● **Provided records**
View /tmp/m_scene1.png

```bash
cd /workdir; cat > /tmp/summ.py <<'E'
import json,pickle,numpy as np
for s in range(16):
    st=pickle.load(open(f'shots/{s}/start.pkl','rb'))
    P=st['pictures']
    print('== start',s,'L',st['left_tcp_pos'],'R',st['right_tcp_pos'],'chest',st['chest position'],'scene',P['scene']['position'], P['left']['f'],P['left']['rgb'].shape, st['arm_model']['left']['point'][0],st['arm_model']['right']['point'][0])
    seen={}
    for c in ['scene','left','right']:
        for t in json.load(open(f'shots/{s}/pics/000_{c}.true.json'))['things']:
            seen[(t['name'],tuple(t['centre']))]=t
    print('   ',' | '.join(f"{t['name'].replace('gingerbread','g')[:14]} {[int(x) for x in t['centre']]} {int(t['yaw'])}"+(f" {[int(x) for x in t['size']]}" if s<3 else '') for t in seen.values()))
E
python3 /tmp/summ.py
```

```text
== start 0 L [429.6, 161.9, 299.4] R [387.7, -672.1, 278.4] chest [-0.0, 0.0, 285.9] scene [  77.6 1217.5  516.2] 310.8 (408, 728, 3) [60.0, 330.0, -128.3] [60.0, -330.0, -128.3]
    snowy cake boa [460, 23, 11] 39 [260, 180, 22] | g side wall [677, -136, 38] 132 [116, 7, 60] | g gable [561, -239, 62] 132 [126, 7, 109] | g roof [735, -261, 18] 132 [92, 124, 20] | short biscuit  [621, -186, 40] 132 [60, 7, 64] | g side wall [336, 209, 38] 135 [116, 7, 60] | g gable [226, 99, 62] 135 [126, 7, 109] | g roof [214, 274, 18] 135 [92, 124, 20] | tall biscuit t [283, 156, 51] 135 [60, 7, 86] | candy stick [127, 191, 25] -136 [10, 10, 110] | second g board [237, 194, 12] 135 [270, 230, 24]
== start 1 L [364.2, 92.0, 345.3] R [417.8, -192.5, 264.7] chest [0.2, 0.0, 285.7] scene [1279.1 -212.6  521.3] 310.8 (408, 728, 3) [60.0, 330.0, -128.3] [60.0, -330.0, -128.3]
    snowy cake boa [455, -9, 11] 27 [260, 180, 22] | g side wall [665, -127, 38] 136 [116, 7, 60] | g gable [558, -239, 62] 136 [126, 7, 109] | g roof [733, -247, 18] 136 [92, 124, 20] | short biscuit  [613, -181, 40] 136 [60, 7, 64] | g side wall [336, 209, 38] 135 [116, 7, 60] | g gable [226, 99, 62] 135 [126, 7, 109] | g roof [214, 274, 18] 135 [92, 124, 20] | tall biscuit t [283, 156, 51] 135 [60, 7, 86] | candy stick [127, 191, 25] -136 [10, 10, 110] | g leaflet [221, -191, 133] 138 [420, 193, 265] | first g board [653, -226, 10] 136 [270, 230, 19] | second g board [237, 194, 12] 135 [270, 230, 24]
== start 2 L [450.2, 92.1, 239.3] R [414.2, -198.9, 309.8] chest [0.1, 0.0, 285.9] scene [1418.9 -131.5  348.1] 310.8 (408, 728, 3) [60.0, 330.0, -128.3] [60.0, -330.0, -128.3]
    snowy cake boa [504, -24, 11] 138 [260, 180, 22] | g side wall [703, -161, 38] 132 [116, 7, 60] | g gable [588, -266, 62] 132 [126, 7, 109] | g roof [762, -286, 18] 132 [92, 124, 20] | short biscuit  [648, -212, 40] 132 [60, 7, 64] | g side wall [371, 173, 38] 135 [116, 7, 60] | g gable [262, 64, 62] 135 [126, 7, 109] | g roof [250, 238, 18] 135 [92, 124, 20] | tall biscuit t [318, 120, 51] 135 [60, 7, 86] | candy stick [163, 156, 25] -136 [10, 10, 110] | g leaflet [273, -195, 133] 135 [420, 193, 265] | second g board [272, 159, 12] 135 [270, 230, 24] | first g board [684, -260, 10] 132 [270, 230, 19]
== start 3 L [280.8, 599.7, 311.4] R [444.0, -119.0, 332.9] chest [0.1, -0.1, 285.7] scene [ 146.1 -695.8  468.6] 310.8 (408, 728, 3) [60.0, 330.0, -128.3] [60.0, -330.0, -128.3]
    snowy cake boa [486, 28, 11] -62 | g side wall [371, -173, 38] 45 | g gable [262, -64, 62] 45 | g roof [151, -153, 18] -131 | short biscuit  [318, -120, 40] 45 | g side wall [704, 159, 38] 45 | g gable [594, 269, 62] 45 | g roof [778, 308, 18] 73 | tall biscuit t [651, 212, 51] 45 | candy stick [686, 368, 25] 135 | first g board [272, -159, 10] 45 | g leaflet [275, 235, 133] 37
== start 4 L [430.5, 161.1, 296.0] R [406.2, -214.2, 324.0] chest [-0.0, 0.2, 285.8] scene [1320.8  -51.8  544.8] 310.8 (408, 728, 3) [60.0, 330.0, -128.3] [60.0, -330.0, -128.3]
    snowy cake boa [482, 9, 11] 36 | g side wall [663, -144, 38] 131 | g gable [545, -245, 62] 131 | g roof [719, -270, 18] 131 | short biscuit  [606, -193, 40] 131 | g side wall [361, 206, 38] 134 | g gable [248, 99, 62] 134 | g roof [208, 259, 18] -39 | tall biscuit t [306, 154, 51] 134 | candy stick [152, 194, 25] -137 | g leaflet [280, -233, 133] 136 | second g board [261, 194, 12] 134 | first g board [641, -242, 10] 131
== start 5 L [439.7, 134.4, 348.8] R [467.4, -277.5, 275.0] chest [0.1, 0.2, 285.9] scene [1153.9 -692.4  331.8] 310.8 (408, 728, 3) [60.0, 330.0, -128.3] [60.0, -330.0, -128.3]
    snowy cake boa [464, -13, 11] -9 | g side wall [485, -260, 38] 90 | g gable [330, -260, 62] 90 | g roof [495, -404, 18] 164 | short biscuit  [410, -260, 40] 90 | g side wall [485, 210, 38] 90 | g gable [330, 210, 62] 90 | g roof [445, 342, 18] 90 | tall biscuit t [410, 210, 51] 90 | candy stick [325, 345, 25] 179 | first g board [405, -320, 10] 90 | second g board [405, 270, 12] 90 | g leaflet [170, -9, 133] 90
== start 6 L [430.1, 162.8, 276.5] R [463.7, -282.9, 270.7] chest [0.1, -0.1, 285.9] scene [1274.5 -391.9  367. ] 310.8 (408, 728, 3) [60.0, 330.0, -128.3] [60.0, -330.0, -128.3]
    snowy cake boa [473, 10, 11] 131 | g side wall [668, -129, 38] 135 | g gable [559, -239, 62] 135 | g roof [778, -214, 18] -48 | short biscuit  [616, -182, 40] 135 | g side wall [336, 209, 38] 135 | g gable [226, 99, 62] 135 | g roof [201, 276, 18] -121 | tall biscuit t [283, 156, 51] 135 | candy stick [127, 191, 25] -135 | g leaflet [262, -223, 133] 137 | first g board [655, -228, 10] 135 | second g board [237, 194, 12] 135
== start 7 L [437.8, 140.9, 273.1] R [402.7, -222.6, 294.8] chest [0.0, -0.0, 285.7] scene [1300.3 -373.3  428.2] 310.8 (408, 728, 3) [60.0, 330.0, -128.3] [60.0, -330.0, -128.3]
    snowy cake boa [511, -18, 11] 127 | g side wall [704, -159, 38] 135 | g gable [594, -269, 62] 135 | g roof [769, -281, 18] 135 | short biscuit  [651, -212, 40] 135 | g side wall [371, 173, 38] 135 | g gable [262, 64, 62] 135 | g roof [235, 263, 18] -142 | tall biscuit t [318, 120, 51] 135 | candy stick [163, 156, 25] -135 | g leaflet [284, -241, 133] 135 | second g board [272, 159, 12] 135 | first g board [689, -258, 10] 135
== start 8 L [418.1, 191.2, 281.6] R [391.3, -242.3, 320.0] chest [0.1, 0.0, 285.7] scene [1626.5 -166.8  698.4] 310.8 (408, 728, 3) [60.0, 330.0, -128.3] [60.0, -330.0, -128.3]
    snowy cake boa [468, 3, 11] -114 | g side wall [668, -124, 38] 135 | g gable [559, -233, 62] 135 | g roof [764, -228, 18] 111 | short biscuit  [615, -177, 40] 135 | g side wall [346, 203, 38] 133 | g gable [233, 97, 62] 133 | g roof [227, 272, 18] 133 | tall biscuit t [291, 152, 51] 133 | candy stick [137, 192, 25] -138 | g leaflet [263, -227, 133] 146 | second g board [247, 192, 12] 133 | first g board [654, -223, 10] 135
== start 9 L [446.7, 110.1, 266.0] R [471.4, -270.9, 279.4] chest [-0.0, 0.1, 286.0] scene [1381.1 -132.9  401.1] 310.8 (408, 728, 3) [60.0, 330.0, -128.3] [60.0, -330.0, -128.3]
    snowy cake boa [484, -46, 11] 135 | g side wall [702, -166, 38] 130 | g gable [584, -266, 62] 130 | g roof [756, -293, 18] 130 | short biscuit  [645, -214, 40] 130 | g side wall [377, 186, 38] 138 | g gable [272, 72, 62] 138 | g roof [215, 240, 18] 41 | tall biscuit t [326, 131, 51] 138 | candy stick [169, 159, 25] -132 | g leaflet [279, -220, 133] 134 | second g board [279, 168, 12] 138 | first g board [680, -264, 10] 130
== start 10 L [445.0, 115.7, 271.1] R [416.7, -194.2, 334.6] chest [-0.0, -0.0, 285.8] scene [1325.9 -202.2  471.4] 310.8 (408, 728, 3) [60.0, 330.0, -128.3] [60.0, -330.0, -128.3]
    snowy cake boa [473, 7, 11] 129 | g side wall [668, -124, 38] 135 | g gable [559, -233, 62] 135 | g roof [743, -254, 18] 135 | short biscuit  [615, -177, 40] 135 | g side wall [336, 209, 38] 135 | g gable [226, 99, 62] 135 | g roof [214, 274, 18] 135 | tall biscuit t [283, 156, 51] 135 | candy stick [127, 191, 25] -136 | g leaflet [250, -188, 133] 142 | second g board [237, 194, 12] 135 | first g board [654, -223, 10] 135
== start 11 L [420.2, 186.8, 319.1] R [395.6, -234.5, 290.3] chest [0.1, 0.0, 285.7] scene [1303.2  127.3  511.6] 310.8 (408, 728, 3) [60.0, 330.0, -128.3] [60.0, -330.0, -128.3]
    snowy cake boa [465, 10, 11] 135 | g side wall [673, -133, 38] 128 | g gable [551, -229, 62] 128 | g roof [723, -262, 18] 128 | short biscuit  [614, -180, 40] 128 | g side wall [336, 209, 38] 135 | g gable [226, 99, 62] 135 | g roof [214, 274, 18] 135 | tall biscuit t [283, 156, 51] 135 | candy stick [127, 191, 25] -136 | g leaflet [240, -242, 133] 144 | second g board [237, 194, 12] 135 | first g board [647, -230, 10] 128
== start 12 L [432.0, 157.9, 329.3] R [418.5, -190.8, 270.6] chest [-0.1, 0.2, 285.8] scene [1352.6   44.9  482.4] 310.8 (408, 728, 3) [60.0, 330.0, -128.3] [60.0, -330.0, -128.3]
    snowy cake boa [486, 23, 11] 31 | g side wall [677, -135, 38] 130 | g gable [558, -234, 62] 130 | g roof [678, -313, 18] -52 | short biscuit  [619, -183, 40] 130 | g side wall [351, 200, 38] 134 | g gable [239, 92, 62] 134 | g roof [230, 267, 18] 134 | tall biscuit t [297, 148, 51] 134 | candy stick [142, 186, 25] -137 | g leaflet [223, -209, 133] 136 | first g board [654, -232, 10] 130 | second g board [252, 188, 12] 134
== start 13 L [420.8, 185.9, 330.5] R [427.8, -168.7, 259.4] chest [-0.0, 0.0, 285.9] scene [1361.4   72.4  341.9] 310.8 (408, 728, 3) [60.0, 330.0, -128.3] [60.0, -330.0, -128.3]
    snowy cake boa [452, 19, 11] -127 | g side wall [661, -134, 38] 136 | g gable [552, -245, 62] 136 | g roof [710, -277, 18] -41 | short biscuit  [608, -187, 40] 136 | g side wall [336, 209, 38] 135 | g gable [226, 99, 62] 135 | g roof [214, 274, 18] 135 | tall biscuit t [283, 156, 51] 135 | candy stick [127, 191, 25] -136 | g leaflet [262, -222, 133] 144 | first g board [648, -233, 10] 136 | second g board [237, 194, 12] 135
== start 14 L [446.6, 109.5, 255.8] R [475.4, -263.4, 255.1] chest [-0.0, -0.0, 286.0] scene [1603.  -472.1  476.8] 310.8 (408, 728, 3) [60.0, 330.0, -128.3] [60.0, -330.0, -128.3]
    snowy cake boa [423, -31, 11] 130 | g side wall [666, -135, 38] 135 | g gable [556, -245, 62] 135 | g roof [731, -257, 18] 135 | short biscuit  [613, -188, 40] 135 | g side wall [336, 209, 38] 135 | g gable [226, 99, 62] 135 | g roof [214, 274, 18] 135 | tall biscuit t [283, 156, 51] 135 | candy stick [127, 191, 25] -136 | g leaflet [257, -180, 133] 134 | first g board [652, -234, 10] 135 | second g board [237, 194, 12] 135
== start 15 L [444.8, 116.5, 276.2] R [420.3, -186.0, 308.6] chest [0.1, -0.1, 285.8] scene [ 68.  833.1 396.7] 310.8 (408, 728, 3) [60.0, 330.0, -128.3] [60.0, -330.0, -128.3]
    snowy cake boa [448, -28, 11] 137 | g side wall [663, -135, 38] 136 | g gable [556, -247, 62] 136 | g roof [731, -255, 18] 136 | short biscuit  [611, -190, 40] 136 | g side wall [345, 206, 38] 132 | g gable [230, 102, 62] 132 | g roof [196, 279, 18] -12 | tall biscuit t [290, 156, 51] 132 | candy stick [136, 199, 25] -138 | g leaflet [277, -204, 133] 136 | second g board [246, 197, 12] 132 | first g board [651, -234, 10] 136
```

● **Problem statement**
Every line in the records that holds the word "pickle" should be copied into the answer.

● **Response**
import json,pickle,numpy as np
    st=pickle.load(open(f'shots/{s}/start.pkl','rb'))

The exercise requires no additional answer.